SSC now has telematics fitted to 240 assets, uses a Mass Management System on heavy vehicles and mobile digital video recording on waste trucks.
They regularly review speed and mass breaches and use the data to educate drivers and managers on areas of concern. SSC have found its important to be consistent with drivers and supervisors to ensure there is a positive conversation before significant issues occur.
Supervisors can get carried away with the detail in the data so its a challenge to balance the conversation around risk management and compliance. The fleet team use the telematics exception reports in Tool Box talks with operators as part of the safety education program.
Cameras help with incident investigation. SSC had a garbage truck catch fire and the mobile video showed that a tyre exploded and created excessive heat that started a fire in the waste compartment. Without the cameras it would have been hard for the fleet team to determine the cause of fire and it could have lead to a different conclusion and a second incident.
As a result of the investigation SSC changed the way they manage tyres and stopped using retreads on waste trucks.
The cameras have also reduced the number of insurance claims from the community when they claim that a council vehicle damage their property.
Pre-start checks using an electronic system to identify faults has allowed the council to place accountability on the driver/operator to identify potential faults and book them into the workshop for repair.
Chain of Responsibility (CoR)
The council was aware of the legislation in 2014 and was unsure of the impacts and benefits it would provide. In 2016 they conducted a desktop assessment and found a large number of non-compliances. From this they engaged the Executive Management team and gained support to take a holistic approach across the business.
The council now conducts annual audits to ensure compliance.
2020 FleetSafe Initiative
In 2019 after so much positive change and improvements the number of fleet related incidents was still higher than the team were comfortable with. They sought support from the executive team to implement this program.

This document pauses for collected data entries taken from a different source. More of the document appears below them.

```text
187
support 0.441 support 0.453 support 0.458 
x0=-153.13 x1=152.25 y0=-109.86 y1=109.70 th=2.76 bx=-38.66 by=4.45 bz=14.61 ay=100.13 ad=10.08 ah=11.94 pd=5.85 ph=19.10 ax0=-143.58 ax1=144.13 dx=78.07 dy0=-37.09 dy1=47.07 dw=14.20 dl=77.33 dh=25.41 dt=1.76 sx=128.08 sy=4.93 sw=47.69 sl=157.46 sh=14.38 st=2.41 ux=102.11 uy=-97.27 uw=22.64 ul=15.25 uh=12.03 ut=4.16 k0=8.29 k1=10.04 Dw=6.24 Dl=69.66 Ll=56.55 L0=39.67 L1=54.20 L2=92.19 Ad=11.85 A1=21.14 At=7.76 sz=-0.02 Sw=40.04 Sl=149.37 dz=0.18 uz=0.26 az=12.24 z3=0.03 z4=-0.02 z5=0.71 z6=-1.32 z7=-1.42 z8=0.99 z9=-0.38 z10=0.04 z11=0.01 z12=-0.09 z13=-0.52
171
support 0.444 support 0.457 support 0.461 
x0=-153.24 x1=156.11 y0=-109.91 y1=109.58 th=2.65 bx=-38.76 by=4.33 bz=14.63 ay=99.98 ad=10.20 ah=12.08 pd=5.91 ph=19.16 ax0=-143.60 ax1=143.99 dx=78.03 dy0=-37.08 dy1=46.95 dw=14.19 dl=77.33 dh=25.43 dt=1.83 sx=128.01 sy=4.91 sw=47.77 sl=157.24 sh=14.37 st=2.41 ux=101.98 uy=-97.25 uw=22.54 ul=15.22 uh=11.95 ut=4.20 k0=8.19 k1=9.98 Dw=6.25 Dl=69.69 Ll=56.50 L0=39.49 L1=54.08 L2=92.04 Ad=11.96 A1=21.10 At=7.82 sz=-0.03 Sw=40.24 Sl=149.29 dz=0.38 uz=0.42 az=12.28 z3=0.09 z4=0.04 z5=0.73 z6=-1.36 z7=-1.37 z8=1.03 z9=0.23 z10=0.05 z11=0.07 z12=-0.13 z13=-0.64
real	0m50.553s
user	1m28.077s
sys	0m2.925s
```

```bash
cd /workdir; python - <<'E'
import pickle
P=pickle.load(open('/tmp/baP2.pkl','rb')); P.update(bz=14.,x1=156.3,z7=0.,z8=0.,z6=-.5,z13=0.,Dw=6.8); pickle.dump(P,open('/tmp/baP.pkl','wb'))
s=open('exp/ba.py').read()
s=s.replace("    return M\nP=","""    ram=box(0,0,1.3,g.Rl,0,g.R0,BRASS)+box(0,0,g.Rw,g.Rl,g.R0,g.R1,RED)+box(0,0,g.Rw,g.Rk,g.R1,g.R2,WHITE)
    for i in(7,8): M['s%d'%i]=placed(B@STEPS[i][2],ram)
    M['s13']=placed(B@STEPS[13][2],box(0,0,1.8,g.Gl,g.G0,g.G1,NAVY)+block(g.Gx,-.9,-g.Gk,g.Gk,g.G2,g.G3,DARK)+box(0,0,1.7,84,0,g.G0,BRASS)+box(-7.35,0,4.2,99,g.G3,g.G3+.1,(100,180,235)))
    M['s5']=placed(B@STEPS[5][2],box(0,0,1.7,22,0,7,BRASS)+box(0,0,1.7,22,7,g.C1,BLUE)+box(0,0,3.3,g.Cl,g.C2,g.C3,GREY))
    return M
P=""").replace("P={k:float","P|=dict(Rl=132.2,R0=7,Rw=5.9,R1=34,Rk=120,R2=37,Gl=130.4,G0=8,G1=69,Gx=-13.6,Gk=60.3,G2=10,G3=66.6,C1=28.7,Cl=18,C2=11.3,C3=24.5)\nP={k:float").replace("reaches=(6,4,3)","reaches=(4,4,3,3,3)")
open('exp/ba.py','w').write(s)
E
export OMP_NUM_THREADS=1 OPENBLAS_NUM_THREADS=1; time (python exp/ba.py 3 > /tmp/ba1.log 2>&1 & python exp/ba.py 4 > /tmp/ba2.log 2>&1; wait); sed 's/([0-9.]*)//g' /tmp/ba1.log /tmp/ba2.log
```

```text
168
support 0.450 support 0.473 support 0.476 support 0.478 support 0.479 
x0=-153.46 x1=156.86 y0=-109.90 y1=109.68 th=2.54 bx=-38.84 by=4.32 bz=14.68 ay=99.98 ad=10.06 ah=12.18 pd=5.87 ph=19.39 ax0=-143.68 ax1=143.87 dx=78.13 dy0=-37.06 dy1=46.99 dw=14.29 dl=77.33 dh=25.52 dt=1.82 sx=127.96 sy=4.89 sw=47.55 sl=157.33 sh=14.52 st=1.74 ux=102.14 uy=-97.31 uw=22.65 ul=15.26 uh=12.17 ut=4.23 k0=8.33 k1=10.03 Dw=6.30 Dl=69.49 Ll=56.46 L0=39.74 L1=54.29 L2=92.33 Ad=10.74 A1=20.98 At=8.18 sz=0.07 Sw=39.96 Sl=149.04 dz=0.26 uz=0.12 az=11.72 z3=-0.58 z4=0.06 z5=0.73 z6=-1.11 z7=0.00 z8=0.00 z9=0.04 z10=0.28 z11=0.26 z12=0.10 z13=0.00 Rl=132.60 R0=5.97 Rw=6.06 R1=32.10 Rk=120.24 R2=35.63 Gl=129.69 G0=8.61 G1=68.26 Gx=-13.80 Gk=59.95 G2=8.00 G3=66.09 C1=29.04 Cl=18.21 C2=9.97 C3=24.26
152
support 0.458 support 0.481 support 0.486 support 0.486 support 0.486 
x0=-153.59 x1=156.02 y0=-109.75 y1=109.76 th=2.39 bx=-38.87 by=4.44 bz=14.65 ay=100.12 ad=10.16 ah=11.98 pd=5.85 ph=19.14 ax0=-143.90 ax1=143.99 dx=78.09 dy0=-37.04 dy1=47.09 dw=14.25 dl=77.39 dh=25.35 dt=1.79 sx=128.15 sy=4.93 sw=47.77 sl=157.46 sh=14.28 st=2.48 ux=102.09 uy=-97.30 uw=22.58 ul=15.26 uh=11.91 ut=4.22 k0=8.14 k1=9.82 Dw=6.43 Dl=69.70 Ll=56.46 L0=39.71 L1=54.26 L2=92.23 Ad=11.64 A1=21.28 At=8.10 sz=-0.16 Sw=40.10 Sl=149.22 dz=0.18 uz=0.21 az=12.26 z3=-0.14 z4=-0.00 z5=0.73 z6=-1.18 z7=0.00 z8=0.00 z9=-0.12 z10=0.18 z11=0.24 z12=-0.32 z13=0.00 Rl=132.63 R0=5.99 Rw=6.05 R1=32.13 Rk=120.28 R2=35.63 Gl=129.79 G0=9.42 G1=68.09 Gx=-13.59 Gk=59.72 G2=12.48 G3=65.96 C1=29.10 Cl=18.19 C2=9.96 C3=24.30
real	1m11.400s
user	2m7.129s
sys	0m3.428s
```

The goal is zero incidents and the list of focus areas are:
- Employee safety and wellbeing
- Achieve ZERO fleet safety incidents
- Focus on operator and driver competence
- Create a workforce of fully trained operators of plant
- Develop a CARE culture
- Links and contributes to SCC Safety Roadmap
- Simplifies and improves safety documentation
- A licence is no longer enough – an employee must demonstrate competency
Fleet safety and operational safety is a continuous journey. SSC have been working on it for eight years and there is still a lot of things to still do.